Ask the Experts: How to Deal with Office Gossip (With Video)

December 14, 2017

Recently, we asked our followers on the LinkedIn Learning Facebook page the biggest work challenge they're currently facing. And we got back a lot of great responses.

Here are three of the most popular responses (edited slightly for length and grammar), followed by our advice on how to overcome them:

1. How do I deal with office gossip?

-Dual M.

The simple answer – don’t get involved.

That doesn’t mean to refute it, as that just propels it even more. The best solution is to avoid it.

You might feel like you are building an emotional connection with someone if you allow them to gossip to you. But remember – if they are gossiping to you, there’s a good chance they are gossiping about you.

For leaders, you need to do more than just refute it. You need to nip it in the bud. Often, gossip increases when people don’t feel a sense of purpose in their work. So, take it as a signal – you need to do a better job of building a better sense of purpose into your team.

2. What should I do when my boss is consistently missing deadlines?

-Ali R.

This is tough. The only thing worse than working with a poor performer is working for a poor performer.

Part of every job is making your boss more successful. So, if your boss isn’t meeting deadlines, remind them. But not in a nagging way – a week before the assignment is done, ask them if everything is on track and if there’s anything you can do to help get it done. Be as helpful as you can be, as the better your boss looks, the better it'll be for you.

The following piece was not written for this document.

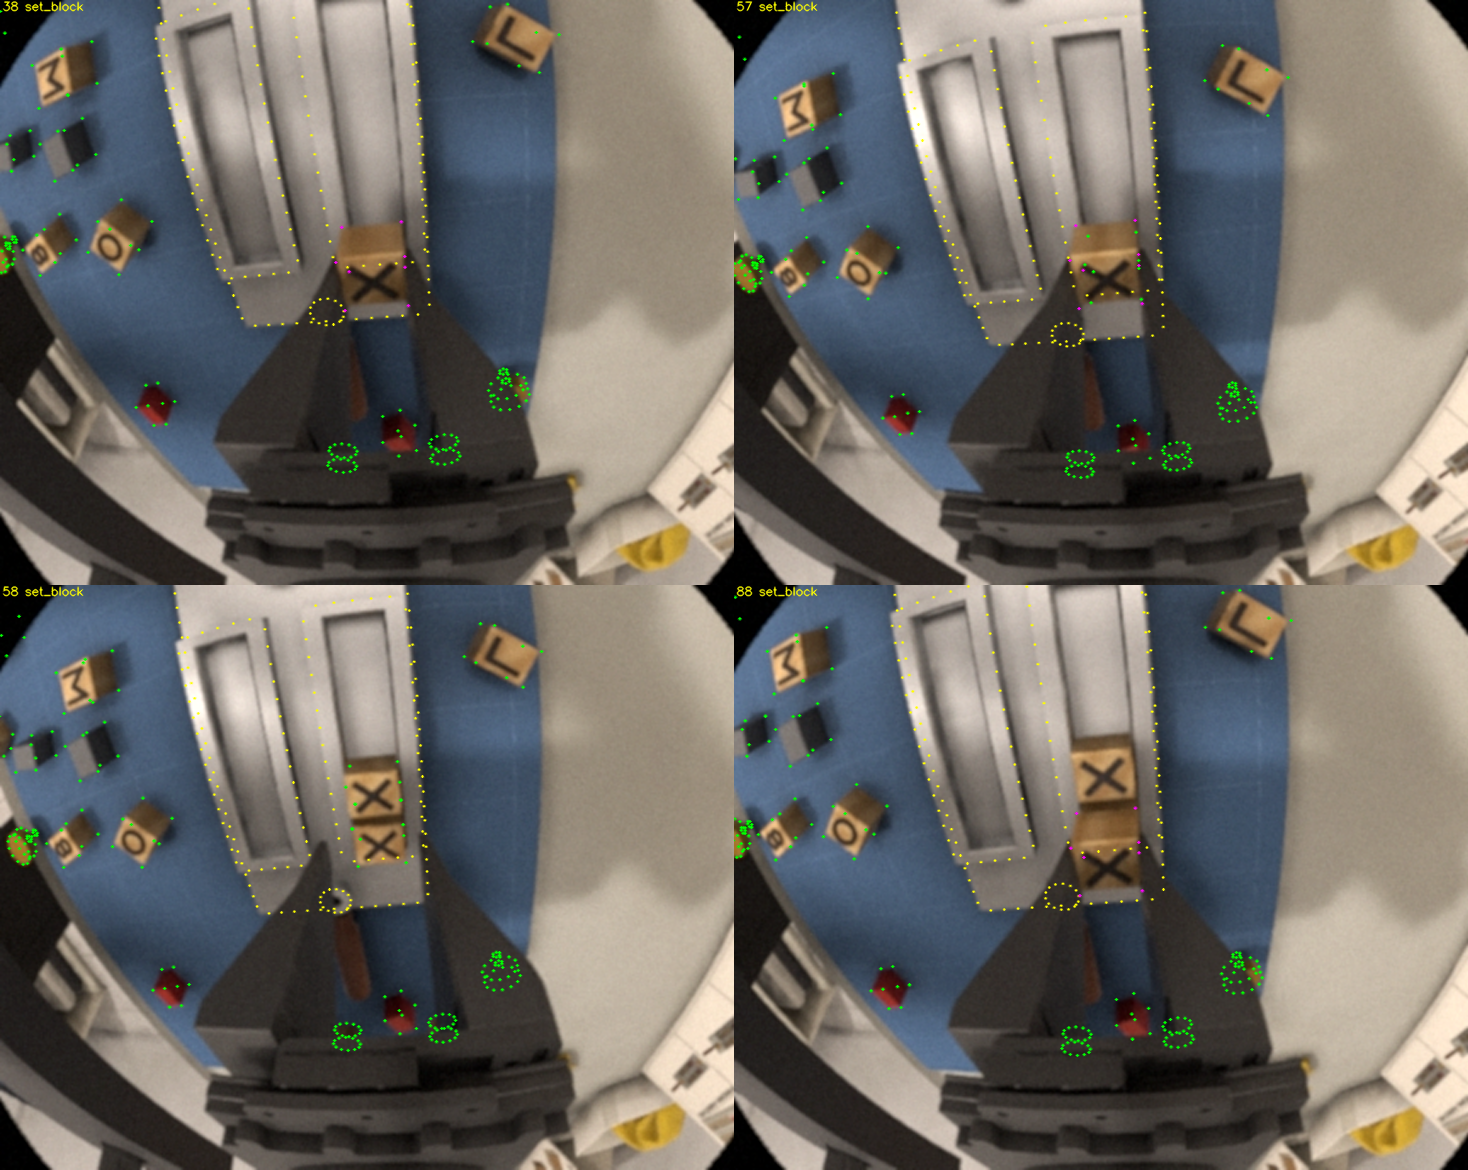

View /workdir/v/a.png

3. My boss only gives me negative feedback. I would like positive feedback as well. What do I do?

-Lis S.

Here’s one thing you can do. First, after your boss gives you negative feedback, let them know you heard it by repeating it back to them and saying you appreciate it. Then tell them – “You know what would also be helpful to me? If you could notice some of the things I’m doing well. Because I know I can get even better if I build upon my strengths.”

What if they still don’t give you positive feedback? At that point, be transparent. Tell them, “I know everything isn’t perfect around here, but it would help me so much if you could notice some of the good things I do as well. And I’m happy to do the same for you.”

That should lead to more positive feedback.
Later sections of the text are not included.